Who was this sent to and when
The "Q3 Efficiency Audit" has been announced not a reorg. It is the standard "mid-year" operational review that happens every January at OpenText, but this year it has sharper teeth due to the active Business Optimization Plan.
Here is specifically what this "audit" entails for Fiscal Q3 2026 (January 1 – March 31):
The Fiscal Context (Why Now?)
• Fiscal Calendar: OpenText’s fiscal year ends June 30. We are currently in Q3 (Jan–Mar).
• The Target: The company promised investors ~$550 million in annualized savings by the end of Fiscal 2027. They committed to realizing 50% of those savings in Fiscal 2026.
• The Checkpoint: January is the "halftime" check. Finance and HR audit every department to see if they are on track to hit that savings number by June. If a unit is behind on margin targets, they cut expenses (people) now so the savings show up on the Q4 balance sheet.What "The Audit" Actually Looks Like
Unlike the mass layoffs in August 2025 (which were broad and structural), the Q3 audit is surgical and performance-based. It typically manifests in three ways:
• The "Performance" Purge:
• Instead of a mass layoff (which requires WARN notices and press releases), managers are pressured to strictly enforce performance metrics.
• If you are on a PIP (Performance Improvement Plan) or have low utilization (Professional Services) or low renewal rates (Sales), this audit is when they "clean up the books." It is often classified as "termination for performance" rather than a layoff to save on severance and avoid bad PR.
• The "Span of Control" Review:
• HR reviews management layers. If a manager has fewer than ~5–7 direct reports, the audit flags that team for consolidation. The manager role is often eliminated, and the team is moved under another leader.
• The AI "Baseline Expectation":
• A specific directive (initiated under former CEO Mark Barrenechea and continuing now) requires department heads to justify headcount against AI capabilities. The question asked during this audit is: "Can an AI agent or the 'Business Cloud' automation handle this task?" If the answer is "maybe," the headcount is flagged for non-backfill or elimination.Who is Under the Microscope This Quarter?
Based on the current strategy ("Shrink to Grow"), the audit is focusing on:
• Cost of Sales: Pre-sales engineers, deal desk, and renewal ops. (Goal: Lower the cost to book a dollar of revenue).
• Professional Services (PS): The audit reviews "billable utilization." If you are a PS consultant "on the bench" (not billing clients) for more than a few weeks in Q3, you are high risk.

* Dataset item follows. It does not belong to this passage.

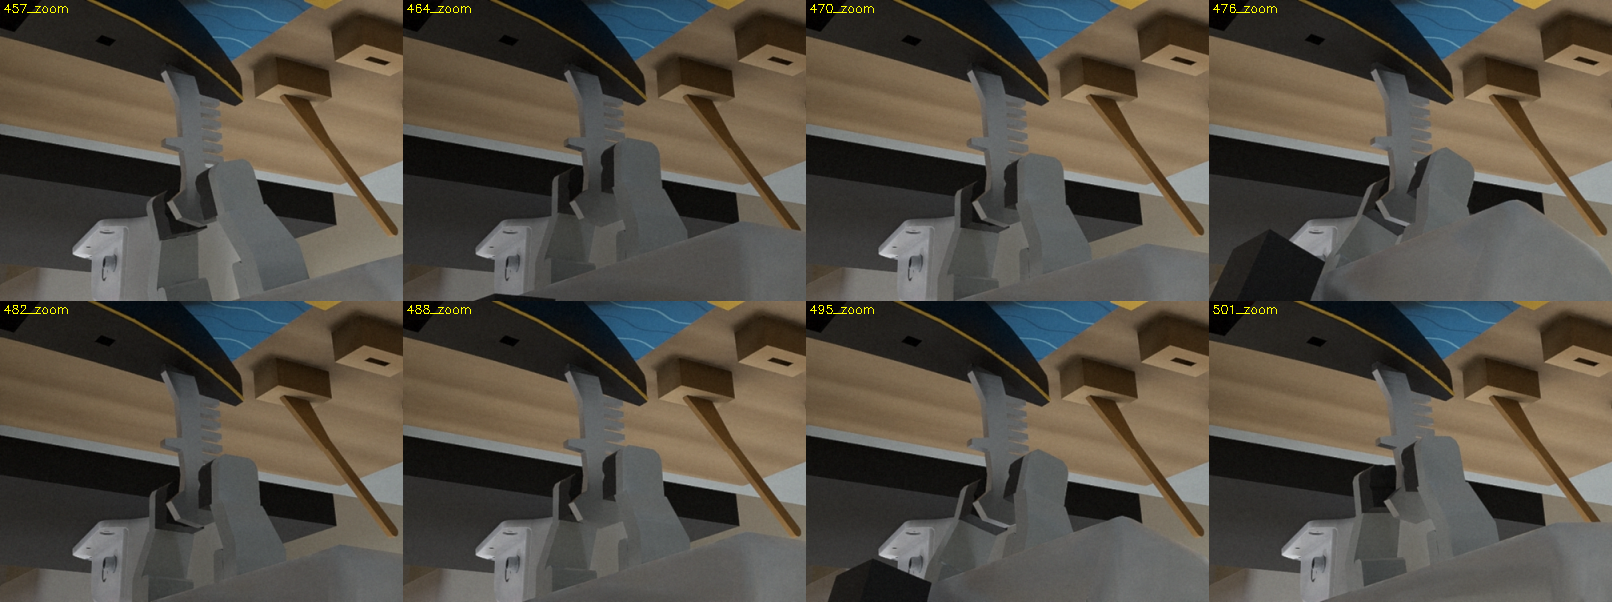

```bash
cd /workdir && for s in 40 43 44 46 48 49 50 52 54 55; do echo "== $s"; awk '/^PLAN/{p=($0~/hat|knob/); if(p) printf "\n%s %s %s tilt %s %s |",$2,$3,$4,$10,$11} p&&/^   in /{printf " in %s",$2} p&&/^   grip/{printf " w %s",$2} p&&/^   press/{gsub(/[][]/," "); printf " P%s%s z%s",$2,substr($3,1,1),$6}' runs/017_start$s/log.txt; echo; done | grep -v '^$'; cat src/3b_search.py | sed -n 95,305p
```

• Legacy Support: Support teams for products designated as "harvest" (no new features) are being audited to see if tickets can be routed to low-cost regions or automated bots.
The "Q3 Audit" is effectively a stealth layoff mechanism. It allows the company to trim headcount by 100–300 people globally over a few weeks without triggering a headline event, ensuring they hit the margin targets promised for the fiscal year-end in June.
Reorg has been announced.
feels like most of this website is just fear mongering.